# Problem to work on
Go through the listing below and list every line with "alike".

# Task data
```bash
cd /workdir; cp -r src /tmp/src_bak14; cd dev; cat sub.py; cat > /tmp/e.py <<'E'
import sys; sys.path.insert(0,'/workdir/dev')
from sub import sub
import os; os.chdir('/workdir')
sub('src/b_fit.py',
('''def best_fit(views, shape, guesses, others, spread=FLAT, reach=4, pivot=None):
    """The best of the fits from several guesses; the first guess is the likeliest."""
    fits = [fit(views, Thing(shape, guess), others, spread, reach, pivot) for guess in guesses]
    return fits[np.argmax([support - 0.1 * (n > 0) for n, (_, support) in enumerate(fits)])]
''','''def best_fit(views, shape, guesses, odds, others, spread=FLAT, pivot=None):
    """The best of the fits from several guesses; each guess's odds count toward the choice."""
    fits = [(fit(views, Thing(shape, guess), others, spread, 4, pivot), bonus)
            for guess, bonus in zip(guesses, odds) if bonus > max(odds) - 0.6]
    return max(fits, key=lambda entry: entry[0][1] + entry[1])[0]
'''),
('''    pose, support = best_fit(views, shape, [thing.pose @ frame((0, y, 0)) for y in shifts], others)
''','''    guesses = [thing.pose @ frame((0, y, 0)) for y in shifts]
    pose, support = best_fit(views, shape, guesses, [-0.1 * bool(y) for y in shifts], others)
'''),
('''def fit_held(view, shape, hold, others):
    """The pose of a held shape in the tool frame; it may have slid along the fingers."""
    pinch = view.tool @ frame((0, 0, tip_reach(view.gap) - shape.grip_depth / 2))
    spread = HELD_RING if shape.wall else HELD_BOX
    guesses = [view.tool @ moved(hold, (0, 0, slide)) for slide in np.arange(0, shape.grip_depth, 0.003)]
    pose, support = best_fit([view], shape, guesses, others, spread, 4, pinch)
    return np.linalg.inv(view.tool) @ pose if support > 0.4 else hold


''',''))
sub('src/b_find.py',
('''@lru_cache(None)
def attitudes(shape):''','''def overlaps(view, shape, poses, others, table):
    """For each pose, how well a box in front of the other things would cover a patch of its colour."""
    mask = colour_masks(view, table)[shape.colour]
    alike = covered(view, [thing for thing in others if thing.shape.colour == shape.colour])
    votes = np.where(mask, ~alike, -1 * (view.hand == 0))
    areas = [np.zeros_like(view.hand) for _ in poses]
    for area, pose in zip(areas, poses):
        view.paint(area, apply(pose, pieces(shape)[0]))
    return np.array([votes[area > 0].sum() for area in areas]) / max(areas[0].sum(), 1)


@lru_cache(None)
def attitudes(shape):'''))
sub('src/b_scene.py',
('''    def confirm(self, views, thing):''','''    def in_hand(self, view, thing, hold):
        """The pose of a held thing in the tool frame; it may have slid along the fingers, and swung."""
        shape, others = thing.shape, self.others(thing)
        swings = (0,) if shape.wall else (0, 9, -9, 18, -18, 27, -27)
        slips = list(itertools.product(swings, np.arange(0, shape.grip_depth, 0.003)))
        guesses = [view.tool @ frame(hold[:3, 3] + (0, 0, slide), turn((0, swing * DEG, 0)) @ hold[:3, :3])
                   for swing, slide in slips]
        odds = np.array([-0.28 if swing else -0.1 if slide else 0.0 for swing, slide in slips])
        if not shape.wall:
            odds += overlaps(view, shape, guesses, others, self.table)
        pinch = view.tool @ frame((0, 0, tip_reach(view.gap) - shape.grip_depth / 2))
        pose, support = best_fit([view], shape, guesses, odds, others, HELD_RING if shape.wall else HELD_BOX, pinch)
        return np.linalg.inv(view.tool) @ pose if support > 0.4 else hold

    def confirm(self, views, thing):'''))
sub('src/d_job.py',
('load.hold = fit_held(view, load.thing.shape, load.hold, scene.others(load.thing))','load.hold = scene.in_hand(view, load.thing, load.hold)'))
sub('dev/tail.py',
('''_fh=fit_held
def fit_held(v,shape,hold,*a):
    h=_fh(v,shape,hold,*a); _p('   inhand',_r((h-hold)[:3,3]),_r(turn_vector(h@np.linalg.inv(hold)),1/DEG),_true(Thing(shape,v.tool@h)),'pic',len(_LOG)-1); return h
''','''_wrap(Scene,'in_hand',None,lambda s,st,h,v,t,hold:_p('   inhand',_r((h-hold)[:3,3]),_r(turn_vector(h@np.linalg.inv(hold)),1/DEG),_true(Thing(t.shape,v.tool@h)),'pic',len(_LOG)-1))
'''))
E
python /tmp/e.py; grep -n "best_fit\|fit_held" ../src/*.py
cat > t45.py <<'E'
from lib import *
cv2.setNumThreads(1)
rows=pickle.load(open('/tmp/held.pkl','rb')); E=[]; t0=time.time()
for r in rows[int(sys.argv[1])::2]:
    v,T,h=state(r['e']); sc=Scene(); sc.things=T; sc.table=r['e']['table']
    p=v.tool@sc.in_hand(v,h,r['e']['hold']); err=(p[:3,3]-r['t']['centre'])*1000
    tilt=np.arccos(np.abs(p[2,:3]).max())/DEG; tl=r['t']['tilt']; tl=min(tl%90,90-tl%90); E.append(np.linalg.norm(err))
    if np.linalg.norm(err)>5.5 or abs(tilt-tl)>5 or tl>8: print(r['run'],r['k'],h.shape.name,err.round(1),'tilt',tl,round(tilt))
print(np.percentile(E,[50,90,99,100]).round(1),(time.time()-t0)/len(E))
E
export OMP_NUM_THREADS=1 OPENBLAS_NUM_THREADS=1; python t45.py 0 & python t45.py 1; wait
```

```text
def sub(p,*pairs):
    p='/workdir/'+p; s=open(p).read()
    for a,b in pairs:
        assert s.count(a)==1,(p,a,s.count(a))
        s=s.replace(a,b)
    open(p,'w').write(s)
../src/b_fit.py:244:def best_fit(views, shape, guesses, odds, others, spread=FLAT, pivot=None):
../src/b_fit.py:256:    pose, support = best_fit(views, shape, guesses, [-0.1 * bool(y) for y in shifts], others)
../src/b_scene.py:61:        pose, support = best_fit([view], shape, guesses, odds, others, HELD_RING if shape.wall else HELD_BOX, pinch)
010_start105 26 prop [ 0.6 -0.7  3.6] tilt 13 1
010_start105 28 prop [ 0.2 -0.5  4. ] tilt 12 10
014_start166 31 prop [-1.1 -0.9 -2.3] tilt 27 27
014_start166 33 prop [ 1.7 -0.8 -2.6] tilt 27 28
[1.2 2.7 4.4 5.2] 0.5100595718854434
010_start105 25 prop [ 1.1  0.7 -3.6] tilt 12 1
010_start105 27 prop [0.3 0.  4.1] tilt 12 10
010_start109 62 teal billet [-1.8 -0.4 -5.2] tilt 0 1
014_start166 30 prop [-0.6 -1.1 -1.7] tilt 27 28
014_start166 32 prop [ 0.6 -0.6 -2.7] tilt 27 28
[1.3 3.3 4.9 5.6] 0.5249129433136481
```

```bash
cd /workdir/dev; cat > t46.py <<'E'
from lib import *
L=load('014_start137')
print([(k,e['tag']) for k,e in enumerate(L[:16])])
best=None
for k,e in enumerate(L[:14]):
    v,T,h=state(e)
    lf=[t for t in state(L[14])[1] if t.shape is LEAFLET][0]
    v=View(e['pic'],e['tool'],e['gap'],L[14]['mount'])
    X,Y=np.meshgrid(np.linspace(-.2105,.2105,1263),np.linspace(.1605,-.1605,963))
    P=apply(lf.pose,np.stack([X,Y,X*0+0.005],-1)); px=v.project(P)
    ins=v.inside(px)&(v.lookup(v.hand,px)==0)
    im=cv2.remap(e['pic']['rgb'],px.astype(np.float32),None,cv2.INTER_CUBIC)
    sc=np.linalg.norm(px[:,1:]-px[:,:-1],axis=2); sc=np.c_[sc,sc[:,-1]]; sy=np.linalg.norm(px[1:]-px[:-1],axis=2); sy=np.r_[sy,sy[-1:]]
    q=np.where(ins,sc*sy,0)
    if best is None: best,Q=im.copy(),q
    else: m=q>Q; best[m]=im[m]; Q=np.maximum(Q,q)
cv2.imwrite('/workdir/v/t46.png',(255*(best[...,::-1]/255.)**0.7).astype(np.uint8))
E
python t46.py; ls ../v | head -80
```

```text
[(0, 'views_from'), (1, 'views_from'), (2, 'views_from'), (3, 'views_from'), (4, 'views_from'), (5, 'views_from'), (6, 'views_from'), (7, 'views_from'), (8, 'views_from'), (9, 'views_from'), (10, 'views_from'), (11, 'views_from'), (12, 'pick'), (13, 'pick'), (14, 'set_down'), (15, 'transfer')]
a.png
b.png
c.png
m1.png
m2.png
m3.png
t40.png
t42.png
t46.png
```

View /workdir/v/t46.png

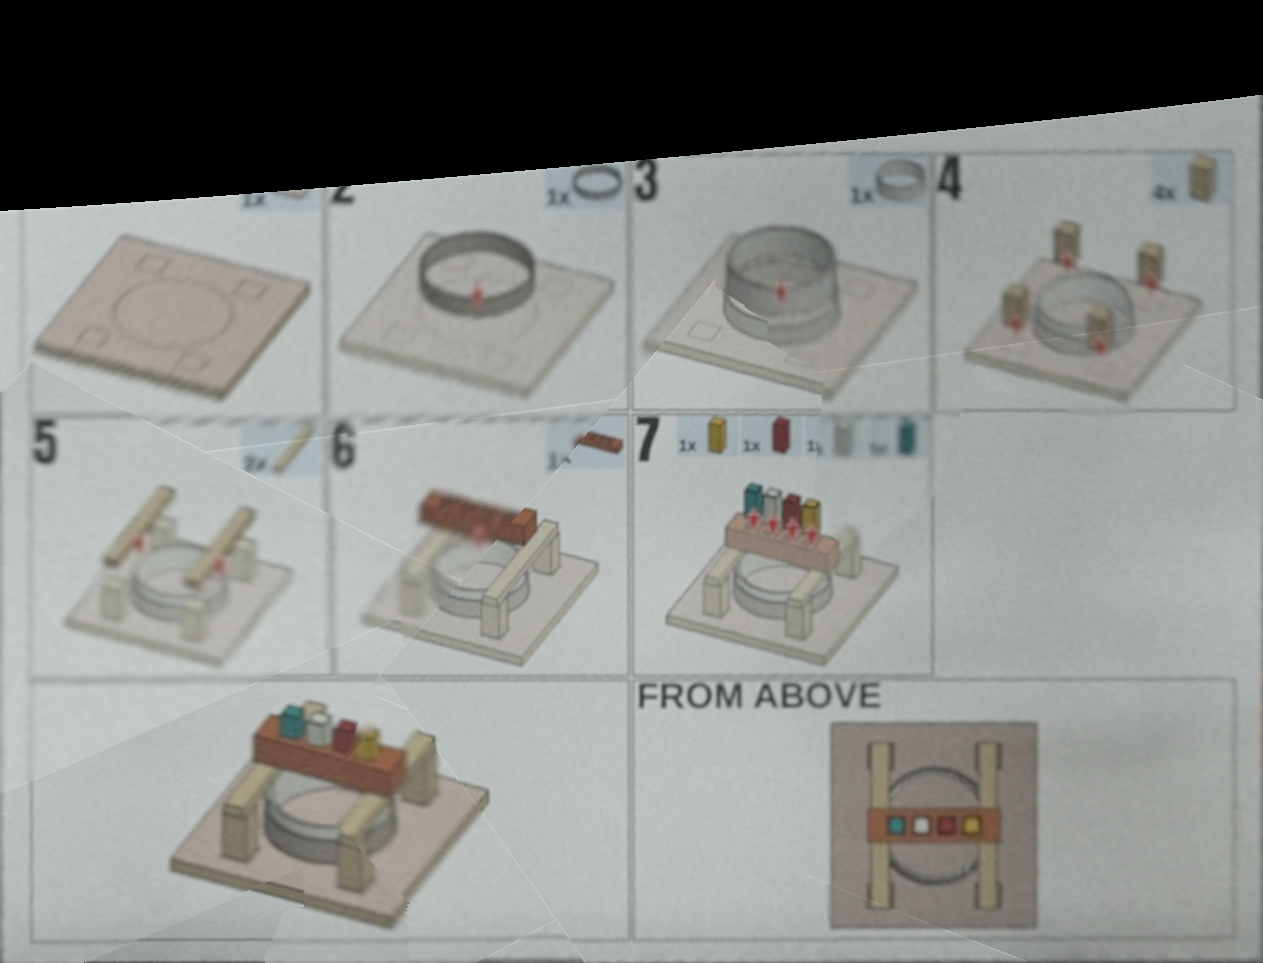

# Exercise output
    alike = covered(view, [thing for thing in others if thing.shape.colour == shape.colour])
    votes = np.where(mask, ~alike, -1 * (view.hand == 0))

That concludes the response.